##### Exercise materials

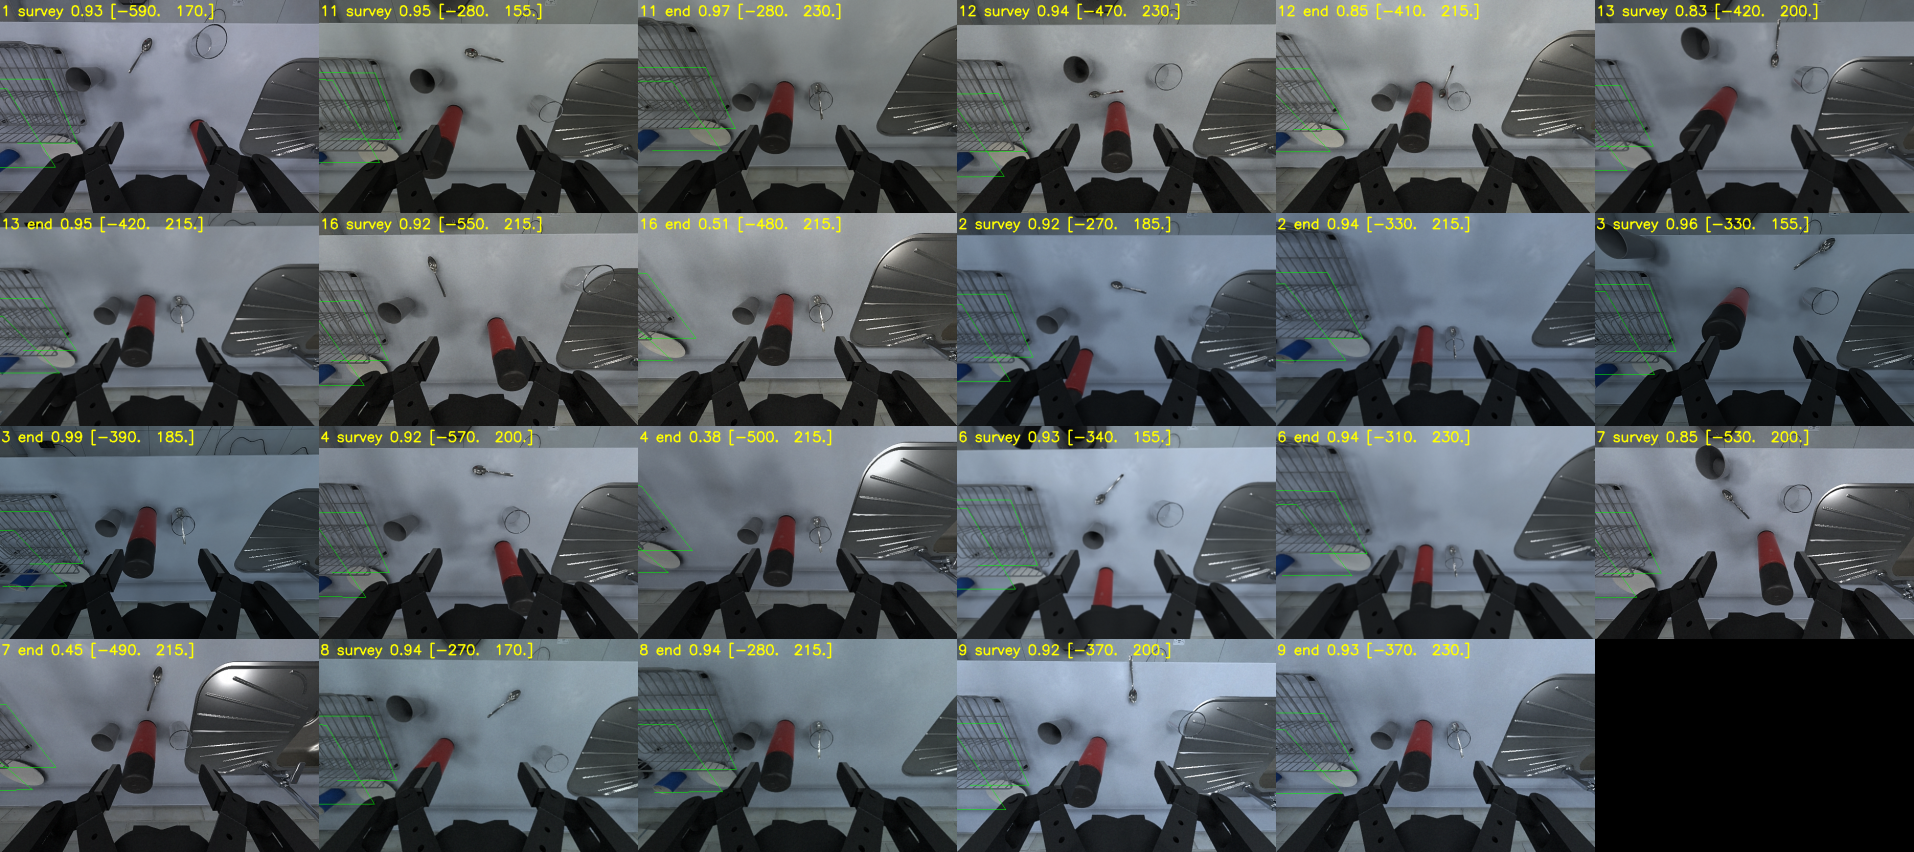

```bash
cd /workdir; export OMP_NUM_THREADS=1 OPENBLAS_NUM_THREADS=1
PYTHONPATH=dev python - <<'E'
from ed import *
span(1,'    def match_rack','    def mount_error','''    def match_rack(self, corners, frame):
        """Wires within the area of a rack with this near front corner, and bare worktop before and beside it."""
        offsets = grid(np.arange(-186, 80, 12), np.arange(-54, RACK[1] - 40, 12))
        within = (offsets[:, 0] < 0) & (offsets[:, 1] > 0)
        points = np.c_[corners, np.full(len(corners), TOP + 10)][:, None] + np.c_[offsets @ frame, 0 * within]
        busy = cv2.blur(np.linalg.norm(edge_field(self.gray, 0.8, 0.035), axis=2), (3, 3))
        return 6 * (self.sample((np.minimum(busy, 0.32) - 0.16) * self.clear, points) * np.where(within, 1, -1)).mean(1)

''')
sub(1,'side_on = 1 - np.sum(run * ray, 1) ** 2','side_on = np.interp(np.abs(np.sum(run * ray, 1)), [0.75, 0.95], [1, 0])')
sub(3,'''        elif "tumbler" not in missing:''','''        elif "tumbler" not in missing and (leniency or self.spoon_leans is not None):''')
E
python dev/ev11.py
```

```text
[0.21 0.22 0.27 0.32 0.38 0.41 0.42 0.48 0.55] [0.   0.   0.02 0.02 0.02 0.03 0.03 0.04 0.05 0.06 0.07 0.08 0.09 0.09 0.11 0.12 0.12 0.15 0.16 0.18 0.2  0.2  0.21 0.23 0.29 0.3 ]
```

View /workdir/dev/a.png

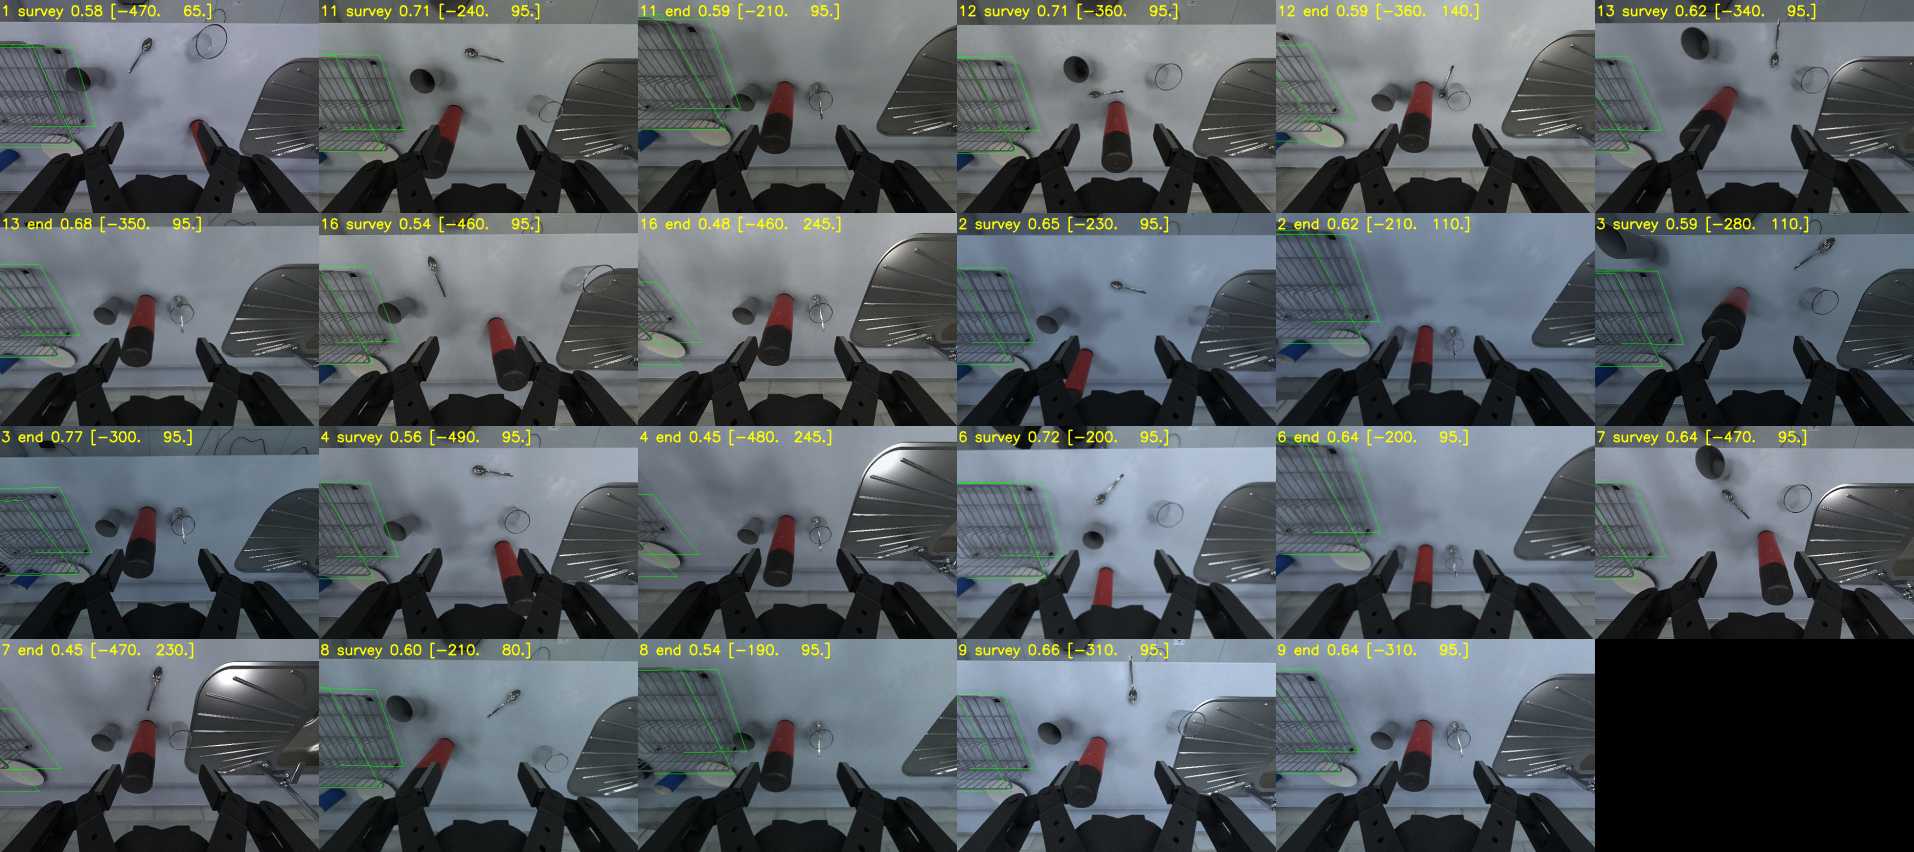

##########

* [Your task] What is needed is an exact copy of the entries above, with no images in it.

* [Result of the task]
```bash
cd /workdir; export OMP_NUM_THREADS=1 OPENBLAS_NUM_THREADS=1
PYTHONPATH=dev python - <<'E'
from ed import *
span(1,'    def match_rack','    def mount_error','''    def match_rack(self, corners, frame):
        """Wires within the area of a rack with this near front corner, and bare worktop before and beside it."""
        offsets = grid(np.arange(-186, 80, 12), np.arange(-54, RACK[1] - 40, 12))
        within = (offsets[:, 0] < 0) & (offsets[:, 1] > 0)
        points = np.c_[corners, np.full(len(corners), TOP + 10)][:, None] + np.c_[offsets @ frame, 0 * within]
        busy = cv2.blur(np.linalg.norm(edge_field(self.gray, 0.8, 0.035), axis=2), (3, 3))
        return 6 * (self.sample((np.minimum(busy, 0.32) - 0.16) * self.clear, points) * np.where(within, 1, -1)).mean(1)

''')
sub(1,'side_on = 1 - np.sum(run * ray, 1) ** 2','side_on = np.interp(np.abs(np.sum(run * ray, 1)), [0.75, 0.95], [1, 0])')
sub(3,'''        elif "tumbler" not in missing:''','''        elif "tumbler" not in missing and (leniency or self.spoon_leans is not None):''')
E
python dev/ev11.py
```

```text
[0.21 0.22 0.27 0.32 0.38 0.41 0.42 0.48 0.55] [0.   0.   0.02 0.02 0.02 0.03 0.03 0.04 0.05 0.06 0.07 0.08 0.09 0.09 0.11 0.12 0.12 0.15 0.16 0.18 0.2  0.2  0.21 0.23 0.29 0.3 ]
```

View /workdir/dev/a.png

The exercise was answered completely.